2. The sensor of claim 1, wherein said notification is indicative
of high oil absorptivity.
3. The sensor of claim 1, wherein one of said first sensor and said
second sensor is a reference sensor and the other of said first
sensor and said second sensor is a measurement sensor.
4. The sensor of claim 1, wherein one of said first transmitter and
said second transmitter is a reference transmitter and the other of
said first transmitter and second transmitter is a measurement
transmitter.
5. The sensor of claim 4, wherein said reference transmitter
transmits a light that is received by said reference sensor to
establish a parameter of said predetermined threshold.
6. The sensor of claim 4 wherein said measurement transmitter
transmits a light that is received by said measurement sensor to
establish a parameter of said predetermined threshold.
7. The sensor of claim 1, wherein said signal received from said
first sensor and said signal received from said second sensor are
signals indicative of oil absorptivity.
8. The sensor of claim 1, wherein the oil being monitored is
disposed in a tubular pipe of the deep fryer system.

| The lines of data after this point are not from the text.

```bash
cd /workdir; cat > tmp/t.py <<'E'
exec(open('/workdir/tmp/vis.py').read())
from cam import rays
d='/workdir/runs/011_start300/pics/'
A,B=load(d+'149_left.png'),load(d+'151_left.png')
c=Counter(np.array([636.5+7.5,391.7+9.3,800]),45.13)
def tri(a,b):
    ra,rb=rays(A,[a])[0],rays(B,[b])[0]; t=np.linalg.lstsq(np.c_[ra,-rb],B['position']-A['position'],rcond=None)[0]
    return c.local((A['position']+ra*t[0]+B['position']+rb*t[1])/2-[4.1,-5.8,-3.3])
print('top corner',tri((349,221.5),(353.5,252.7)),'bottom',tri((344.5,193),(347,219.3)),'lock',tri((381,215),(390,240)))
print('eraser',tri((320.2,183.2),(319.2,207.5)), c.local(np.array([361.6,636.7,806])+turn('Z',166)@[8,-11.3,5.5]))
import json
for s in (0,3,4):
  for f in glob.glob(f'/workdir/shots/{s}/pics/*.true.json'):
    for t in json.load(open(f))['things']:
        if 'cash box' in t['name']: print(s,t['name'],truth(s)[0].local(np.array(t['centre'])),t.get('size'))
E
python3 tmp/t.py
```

9. The sensor of claim 8, further comprising a tube received inside
of said tubular member.
10. The sensor of claim 9, wherein said tube is a transparent tube
member.
11. The sensor of claim 8, wherein said first sensor is
diametrically opposed to said first transmitter and said second
sensor is diametrically opposed to said second transmitter.
12. The sensor of claim 1, wherein said oil being monitored is in a
deep fryer pot.
13. The sensor of claim 12, wherein said first transmitter is
disposed on a side of said deep fryer pot opposite said first
sensor and said second transmitter is disposed on a side of said
deep fryer pot opposite said second sensor.
14. The sensor claim 12, wherein said first transmitter is disposed
on a side of said deep fryer pot that is adjacent said first sensor
and said second transmitter is disposed on a side of said deep
fryer pot that is adjacent said second sensor.
15. The sensor of claim 1, wherein said first transmitter and said
second transmitter are a first LED and a second LED.
16. The sensor of claim 1, wherein said first sensor is a first
photosensor and said second sensor is a second photosensor.
17. The sensor of claim 1, wherein said notification is one of a
visual notification and an audible notification.
18. A deep fryer system having an at least one fryer pot and a
filter medium comprising: a body for receiving oil; a first
transmitter disposed proximate said body for transmitting a signal
through the oil to a first sensor; a second transmitter disposed
proximate said body for transmitting a signal through the oil to a
second sensor; and a processor for comparing a signal received from
said first sensor and a signal received from said second sensor,
wherein a notification is provided when a difference between said
signals exceeds a predetermined threshold, said threshold
indicative of low oil quality.
19. The deep fryer system according to claim 18, wherein said first
transmitter and said second transmitter periodically send signals
to said first sensor and said second sensor.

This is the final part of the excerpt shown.